BL: That’s Richard Andres, owner of Tantre Organic Farm in Chelsea, and a founder of the Washtenaw Food Hub. He’s speaking of the business called “Locavorious.”
Andres: She hires people to chop vegetables by hand. She used to haul them to a place in Canton but she was too small. That’s what this site is for, it’s for processing local foods, and it operates as a community kitchen for small businesses to accelerate their businesses.
BL: “The Brinery” is another popular company that processes food raised with minimal chemicals in the Hub’s shared facilities.
Andres: We can go in the kitchen here and look at the kitchen. You can hear another compressor turning on.
BL: We tour two rooms chock full of shining, commercial-grade appliances. (Door opens to the outside.) He also shows me row upon row of solar panels which power 100% of the operations here. Andres is a man on a mission. He’s mortgaged Tantre Farm to help pay for the Hub. It’s a risk. Why does he do it?
Andres: We’ve got to feed ourselves and we all have to get on this question and ask how do we do that’s not going to be completely reliant on the diminishing nonrenewable resources.
BL: I point out that some of the products sold here are a lot more expensive than comparable products produced by highly mechanized, pesticide-reliant farms. Andres says that truly sustainably-raised food isn’t cheap.
Andres: Many of the costs of farming are externalized in the form of pollution and greenhouse gases that are not taken into account in terms of the true cost of the food. Food may be cheap but it is because we can pollute and because we have very cheap resources at the moment.
BL: Andres advocates a return to small, human-scale farms.
Andres: …and getting people back on the land, in a healthy way. People need exercise and they need meaning in their life.
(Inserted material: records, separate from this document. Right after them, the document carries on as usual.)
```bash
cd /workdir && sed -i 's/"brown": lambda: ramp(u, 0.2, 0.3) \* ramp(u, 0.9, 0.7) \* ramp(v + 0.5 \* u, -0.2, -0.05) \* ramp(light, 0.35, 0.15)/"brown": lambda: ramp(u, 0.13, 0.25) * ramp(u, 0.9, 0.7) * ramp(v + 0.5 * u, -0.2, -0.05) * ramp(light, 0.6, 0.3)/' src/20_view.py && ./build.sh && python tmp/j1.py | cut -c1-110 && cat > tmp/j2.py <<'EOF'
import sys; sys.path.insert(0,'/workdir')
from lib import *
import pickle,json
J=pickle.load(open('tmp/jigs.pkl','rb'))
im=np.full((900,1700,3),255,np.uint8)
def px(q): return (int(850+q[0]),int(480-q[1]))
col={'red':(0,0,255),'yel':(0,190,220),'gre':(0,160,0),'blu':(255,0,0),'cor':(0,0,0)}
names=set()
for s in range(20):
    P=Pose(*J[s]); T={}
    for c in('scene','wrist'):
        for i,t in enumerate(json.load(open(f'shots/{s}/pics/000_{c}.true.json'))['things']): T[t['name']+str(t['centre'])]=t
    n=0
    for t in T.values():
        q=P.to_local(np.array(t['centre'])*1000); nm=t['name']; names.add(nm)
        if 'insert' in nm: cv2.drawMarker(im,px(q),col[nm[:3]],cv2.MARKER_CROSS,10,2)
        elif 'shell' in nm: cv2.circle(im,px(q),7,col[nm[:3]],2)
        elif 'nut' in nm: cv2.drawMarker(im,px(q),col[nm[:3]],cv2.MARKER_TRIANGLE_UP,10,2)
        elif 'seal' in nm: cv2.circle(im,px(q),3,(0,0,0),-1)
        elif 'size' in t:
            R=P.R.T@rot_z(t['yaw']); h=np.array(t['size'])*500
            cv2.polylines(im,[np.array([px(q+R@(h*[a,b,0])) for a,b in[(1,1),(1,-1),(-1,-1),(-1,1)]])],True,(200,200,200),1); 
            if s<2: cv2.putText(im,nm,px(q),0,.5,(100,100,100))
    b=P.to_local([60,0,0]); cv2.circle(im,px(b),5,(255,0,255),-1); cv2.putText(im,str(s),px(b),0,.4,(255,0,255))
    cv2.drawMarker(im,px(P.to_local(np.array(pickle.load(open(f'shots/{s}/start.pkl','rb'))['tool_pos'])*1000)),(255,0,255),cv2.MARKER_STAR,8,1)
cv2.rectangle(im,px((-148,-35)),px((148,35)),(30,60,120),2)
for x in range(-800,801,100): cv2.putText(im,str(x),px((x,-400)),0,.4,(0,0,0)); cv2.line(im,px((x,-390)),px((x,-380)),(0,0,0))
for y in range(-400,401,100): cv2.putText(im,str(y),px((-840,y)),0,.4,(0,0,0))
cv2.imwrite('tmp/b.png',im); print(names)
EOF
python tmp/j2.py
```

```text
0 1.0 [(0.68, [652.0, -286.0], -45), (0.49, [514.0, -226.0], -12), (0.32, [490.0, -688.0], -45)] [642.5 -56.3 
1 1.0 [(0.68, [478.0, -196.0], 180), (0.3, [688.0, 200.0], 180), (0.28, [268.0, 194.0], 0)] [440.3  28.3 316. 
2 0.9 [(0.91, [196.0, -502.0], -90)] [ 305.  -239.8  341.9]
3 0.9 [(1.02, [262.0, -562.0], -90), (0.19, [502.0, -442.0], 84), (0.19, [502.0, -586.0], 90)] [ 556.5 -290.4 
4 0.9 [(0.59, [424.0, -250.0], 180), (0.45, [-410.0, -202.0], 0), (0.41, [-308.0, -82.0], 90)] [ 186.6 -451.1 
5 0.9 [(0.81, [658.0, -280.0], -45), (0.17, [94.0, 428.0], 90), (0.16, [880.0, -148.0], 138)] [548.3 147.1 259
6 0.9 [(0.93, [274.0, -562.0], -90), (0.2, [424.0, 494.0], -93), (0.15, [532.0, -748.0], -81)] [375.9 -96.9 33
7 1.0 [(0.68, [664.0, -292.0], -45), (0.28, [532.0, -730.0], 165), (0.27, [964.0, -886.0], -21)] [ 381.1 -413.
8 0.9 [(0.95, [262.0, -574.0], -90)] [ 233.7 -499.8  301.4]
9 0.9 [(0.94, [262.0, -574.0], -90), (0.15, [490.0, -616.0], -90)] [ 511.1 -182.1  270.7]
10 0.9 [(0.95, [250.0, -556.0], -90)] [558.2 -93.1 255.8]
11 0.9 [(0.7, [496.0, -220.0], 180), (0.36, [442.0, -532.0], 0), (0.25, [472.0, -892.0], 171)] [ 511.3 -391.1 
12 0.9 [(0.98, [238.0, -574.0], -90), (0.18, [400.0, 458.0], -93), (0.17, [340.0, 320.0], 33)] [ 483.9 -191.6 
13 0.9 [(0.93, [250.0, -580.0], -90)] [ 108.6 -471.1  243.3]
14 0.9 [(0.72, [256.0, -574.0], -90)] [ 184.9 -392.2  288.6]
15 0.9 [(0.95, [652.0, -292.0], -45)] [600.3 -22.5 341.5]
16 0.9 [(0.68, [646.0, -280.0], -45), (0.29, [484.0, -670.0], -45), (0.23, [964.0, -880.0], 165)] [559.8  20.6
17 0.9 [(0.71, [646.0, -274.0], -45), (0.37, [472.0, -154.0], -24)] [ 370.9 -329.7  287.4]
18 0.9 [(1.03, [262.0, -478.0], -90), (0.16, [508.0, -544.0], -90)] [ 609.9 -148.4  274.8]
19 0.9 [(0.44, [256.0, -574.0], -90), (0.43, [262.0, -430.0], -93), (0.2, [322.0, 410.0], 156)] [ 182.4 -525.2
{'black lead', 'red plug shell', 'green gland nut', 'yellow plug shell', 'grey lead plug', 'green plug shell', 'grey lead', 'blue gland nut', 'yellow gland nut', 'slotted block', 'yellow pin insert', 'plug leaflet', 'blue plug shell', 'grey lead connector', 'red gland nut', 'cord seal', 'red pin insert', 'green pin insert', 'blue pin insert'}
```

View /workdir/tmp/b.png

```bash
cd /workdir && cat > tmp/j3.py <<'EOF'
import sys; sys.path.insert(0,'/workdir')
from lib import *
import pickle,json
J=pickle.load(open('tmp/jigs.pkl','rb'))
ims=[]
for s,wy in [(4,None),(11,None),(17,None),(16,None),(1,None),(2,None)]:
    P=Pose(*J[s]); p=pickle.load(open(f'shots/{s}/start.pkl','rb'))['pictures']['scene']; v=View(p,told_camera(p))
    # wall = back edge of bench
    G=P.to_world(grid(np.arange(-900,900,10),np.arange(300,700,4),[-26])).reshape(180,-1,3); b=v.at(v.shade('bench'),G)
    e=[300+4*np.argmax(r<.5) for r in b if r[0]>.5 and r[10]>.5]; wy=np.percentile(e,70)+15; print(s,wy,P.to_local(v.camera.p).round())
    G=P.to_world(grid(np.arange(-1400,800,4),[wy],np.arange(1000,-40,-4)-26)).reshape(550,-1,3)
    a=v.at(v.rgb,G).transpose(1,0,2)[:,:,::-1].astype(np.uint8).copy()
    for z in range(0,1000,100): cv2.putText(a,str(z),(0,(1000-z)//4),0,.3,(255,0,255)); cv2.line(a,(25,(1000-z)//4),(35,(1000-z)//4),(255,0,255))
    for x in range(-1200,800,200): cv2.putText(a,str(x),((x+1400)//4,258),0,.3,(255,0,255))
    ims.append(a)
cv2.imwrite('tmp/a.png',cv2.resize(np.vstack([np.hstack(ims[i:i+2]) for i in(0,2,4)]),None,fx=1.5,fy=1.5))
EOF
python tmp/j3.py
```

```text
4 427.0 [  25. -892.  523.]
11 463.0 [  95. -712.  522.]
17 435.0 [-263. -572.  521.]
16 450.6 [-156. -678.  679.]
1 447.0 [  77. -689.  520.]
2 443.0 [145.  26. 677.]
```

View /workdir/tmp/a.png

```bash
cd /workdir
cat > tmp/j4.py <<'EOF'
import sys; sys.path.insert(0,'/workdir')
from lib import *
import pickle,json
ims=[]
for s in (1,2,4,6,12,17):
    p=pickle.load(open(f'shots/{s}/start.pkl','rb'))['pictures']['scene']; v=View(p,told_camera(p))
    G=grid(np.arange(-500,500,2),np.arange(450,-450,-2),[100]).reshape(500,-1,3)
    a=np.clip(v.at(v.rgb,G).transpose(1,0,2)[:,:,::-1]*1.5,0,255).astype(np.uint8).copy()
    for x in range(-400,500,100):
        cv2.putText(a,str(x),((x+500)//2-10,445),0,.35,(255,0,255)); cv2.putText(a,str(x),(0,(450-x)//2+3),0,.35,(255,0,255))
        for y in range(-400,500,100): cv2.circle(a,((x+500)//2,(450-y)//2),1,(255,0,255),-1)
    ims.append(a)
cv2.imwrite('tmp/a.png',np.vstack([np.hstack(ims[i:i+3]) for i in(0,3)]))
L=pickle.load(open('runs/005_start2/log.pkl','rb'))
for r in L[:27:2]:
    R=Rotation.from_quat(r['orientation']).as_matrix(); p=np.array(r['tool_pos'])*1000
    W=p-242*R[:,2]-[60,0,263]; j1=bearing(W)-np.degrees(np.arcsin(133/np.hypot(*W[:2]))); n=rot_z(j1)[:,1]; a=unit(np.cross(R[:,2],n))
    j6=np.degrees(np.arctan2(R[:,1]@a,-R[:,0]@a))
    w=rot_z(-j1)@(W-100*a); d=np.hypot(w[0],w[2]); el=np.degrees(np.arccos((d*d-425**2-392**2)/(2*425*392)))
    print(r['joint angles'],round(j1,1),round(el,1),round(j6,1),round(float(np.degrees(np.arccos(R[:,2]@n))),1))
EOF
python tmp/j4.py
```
I think working by hand creates a lot of meaning.
BL: He says he appreciates efficient farm practices and low prices, but he’d like to see more concern for health—of both people and the land.
Andres: It’s like, OK, let’s look at something else, let’s look at some other principles here, and some other values here.
BL: But are people willing to pay for these other values?
Andres: Ann Arbor is a special place and I think people love farmers, they love farms. They love to be part of a greater narrative.
BL: Andres is hoping this narrative spreads.
Andres: I think it's a model for the whole state in a lot of ways.
BL: I’m reminded of the phrase: “Ann Arbor, 25 square miles surrounded by reality.” Will this model of sustainability be embraced by mainstream American shoppers?
Andres: Right now food is linked to the economy, everything is linked to the economy.
BL: Currently the U.S. economy is working well for sugar growers like Charlie Bauer.
Charlie Bauer: Our sugar goes into baby formula, it goes into cake mixes, sugar is in 70% of all the food that's consumed. It’s a necessary commodity. That's why we have a sugar program in the Farm Bill, because we have a need for a stable supply. Every developed country in the world has a sugar program to ensure they have sugar for their people.
BL: The Washtenaw Food Hub has received some government help too, both state and federal grants to get things started. But ongoing, even with nearly free energy from the sun, a lot of human labor goes into their products, and that’s expensive. While prices are black and white, what qualifies as “truly green,” and what values people will pay for, remains to be seen.